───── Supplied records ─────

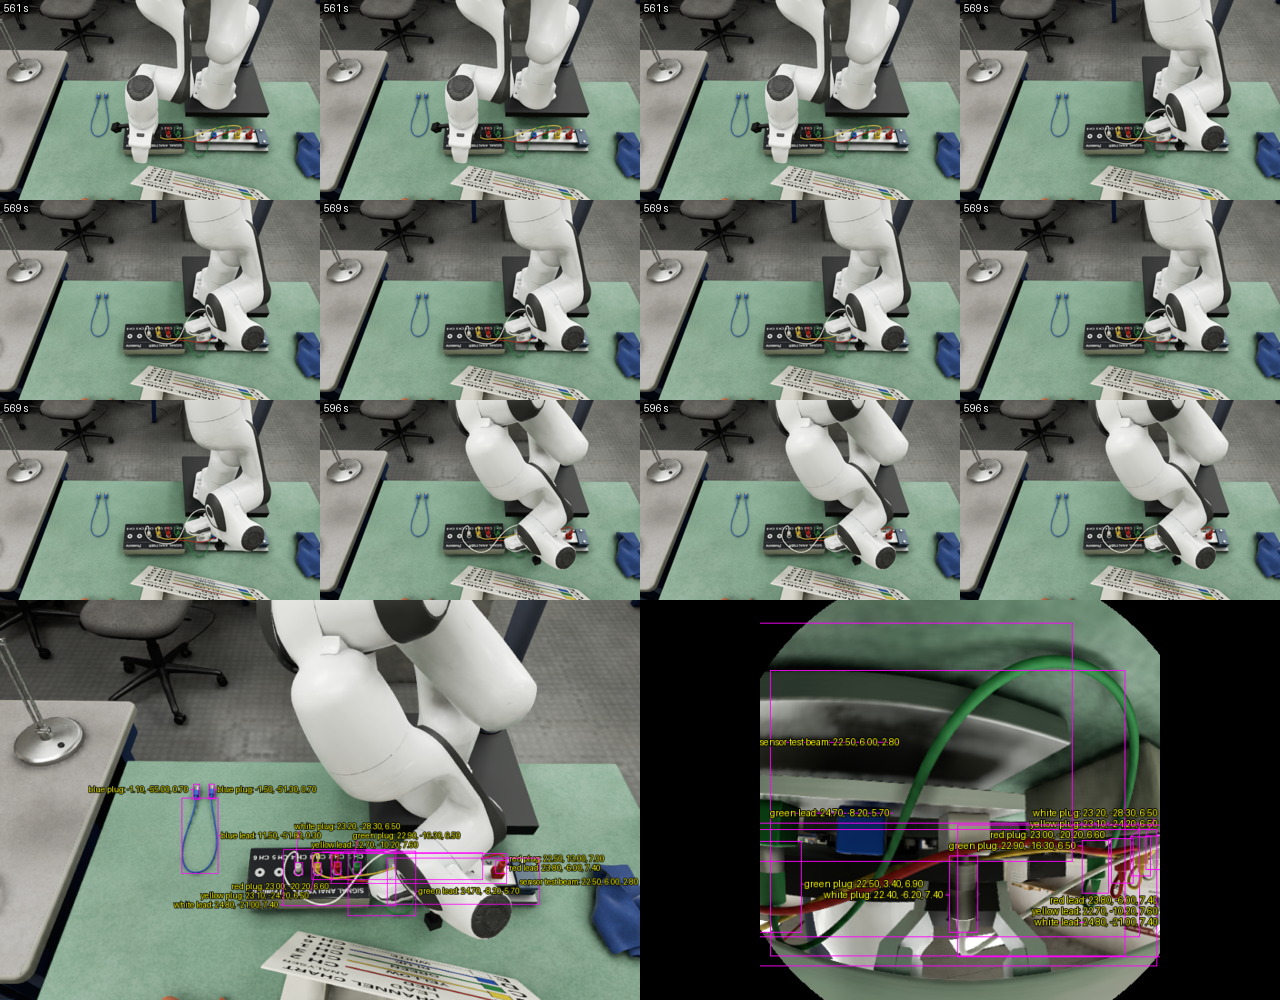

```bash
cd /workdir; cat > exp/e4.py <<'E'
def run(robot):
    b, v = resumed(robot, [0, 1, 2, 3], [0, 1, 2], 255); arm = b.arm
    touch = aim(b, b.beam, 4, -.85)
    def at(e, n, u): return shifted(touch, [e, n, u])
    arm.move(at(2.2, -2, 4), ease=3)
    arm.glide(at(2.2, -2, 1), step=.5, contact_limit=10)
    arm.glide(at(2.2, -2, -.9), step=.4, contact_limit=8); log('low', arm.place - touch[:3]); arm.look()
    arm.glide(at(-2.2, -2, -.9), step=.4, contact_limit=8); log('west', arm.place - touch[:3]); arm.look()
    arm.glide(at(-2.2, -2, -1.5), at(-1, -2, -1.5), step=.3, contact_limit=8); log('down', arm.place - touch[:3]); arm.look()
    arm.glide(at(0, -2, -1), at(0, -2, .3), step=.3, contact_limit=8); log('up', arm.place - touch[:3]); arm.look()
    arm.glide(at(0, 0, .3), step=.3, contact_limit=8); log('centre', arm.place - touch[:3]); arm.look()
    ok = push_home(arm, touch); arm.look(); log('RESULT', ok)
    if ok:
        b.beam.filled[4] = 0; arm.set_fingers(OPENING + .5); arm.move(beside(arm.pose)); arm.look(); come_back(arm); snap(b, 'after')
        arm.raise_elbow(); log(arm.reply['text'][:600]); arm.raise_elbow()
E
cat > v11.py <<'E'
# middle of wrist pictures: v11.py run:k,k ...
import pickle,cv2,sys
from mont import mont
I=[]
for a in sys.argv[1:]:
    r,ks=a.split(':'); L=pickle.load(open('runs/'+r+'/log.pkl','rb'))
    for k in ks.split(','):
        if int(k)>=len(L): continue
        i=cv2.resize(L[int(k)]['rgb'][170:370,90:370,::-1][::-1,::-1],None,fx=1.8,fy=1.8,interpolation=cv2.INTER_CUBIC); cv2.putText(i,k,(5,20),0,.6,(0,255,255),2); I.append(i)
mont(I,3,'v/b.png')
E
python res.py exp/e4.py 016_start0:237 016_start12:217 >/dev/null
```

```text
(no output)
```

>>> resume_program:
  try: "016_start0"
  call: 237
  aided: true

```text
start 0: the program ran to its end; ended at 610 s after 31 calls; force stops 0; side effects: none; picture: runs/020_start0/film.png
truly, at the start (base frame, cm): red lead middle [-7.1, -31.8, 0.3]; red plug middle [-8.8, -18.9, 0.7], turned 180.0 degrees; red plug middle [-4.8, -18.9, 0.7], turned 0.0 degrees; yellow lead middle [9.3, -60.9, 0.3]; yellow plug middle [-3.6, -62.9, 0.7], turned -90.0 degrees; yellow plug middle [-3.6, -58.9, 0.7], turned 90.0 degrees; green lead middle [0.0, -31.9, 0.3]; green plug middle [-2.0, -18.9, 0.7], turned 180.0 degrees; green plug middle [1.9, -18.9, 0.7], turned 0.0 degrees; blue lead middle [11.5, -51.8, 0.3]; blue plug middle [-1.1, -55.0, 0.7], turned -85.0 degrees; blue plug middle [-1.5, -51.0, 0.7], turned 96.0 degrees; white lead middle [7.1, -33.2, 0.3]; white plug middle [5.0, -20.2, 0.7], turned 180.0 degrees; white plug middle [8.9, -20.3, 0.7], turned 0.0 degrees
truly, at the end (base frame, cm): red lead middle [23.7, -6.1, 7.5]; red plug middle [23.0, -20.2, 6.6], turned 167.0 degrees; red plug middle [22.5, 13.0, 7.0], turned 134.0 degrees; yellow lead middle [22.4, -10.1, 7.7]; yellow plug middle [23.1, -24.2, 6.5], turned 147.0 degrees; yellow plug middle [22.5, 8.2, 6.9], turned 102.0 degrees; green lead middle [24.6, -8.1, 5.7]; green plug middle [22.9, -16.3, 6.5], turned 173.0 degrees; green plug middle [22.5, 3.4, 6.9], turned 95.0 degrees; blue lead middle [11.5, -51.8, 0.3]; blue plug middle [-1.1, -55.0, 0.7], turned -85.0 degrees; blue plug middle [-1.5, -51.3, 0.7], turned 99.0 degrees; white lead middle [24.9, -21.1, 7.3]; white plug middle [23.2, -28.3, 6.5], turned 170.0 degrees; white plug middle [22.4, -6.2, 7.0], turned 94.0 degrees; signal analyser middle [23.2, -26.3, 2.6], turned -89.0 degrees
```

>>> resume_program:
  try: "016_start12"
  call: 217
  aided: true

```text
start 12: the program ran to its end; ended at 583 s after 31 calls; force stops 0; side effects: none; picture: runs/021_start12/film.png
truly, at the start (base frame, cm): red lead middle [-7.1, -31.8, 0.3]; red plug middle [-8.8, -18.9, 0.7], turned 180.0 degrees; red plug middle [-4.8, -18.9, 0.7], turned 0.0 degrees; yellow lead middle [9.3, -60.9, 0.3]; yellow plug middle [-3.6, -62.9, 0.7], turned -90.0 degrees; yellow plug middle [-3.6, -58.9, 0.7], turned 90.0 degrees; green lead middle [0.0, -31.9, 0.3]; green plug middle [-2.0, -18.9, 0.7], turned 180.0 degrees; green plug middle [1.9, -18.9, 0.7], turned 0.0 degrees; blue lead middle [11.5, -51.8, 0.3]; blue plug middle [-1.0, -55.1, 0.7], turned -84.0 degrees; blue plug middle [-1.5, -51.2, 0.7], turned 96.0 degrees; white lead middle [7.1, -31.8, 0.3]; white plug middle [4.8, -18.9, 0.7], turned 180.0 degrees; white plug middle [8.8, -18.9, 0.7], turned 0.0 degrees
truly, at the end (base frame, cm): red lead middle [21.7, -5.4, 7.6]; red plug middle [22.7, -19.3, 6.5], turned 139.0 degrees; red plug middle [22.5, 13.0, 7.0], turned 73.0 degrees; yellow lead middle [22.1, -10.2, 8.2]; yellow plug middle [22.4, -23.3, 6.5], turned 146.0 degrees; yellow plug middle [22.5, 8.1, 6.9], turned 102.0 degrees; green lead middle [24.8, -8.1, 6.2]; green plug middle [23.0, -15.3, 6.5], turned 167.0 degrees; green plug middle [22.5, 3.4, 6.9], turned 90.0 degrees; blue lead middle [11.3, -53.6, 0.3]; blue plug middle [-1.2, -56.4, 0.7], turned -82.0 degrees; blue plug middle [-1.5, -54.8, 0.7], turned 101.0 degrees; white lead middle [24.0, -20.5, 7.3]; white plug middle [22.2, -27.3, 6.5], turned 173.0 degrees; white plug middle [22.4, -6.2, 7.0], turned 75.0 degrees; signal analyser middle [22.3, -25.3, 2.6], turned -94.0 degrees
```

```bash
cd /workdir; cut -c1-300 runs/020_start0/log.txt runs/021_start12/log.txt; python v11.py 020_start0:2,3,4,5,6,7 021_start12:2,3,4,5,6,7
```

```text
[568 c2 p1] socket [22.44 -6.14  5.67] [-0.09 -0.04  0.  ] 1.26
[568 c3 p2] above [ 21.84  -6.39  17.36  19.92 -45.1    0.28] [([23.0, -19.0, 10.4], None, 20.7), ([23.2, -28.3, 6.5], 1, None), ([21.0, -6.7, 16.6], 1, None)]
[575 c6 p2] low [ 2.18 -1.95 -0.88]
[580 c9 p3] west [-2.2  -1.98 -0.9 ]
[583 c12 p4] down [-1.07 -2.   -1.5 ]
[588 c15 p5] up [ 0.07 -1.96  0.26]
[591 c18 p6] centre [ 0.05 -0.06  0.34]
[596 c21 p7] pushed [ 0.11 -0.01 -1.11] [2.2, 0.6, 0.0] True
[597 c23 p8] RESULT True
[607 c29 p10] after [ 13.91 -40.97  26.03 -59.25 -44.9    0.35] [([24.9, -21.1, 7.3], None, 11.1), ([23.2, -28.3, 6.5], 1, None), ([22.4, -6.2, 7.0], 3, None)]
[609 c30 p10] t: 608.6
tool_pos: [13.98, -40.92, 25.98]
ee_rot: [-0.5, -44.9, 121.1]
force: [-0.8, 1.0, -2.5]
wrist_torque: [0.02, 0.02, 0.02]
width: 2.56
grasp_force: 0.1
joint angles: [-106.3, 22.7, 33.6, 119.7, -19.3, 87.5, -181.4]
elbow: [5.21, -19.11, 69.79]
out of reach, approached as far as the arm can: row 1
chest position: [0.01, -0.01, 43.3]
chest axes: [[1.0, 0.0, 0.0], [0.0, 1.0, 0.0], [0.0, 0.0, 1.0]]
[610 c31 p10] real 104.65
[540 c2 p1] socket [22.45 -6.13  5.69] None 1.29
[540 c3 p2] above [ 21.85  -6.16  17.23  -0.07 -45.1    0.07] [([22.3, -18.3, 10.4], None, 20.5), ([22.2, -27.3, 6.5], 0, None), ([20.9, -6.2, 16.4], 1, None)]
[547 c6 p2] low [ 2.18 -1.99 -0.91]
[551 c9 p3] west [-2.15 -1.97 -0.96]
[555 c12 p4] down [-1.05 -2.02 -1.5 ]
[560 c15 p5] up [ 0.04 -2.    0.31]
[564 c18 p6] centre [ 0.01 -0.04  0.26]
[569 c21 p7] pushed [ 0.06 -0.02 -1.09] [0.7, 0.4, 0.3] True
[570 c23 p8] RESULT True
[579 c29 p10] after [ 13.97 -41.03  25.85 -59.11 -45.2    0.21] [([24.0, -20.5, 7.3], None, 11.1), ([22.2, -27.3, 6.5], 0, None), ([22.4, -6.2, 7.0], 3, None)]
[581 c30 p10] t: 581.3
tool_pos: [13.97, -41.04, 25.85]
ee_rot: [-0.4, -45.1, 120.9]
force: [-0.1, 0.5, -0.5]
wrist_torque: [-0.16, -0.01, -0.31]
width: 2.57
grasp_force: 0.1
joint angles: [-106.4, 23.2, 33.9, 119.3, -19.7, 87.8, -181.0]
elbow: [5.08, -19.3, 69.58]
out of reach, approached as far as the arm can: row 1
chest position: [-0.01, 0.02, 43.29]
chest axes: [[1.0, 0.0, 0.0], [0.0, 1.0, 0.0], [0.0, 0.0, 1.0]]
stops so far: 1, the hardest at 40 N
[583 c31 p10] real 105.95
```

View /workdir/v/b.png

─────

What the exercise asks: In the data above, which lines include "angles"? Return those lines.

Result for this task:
joint angles: [-106.3, 22.7, 33.6, 119.7, -19.3, 87.5, -181.4]
joint angles: [-106.4, 23.2, 33.9, 119.3, -19.7, 87.8, -181.0]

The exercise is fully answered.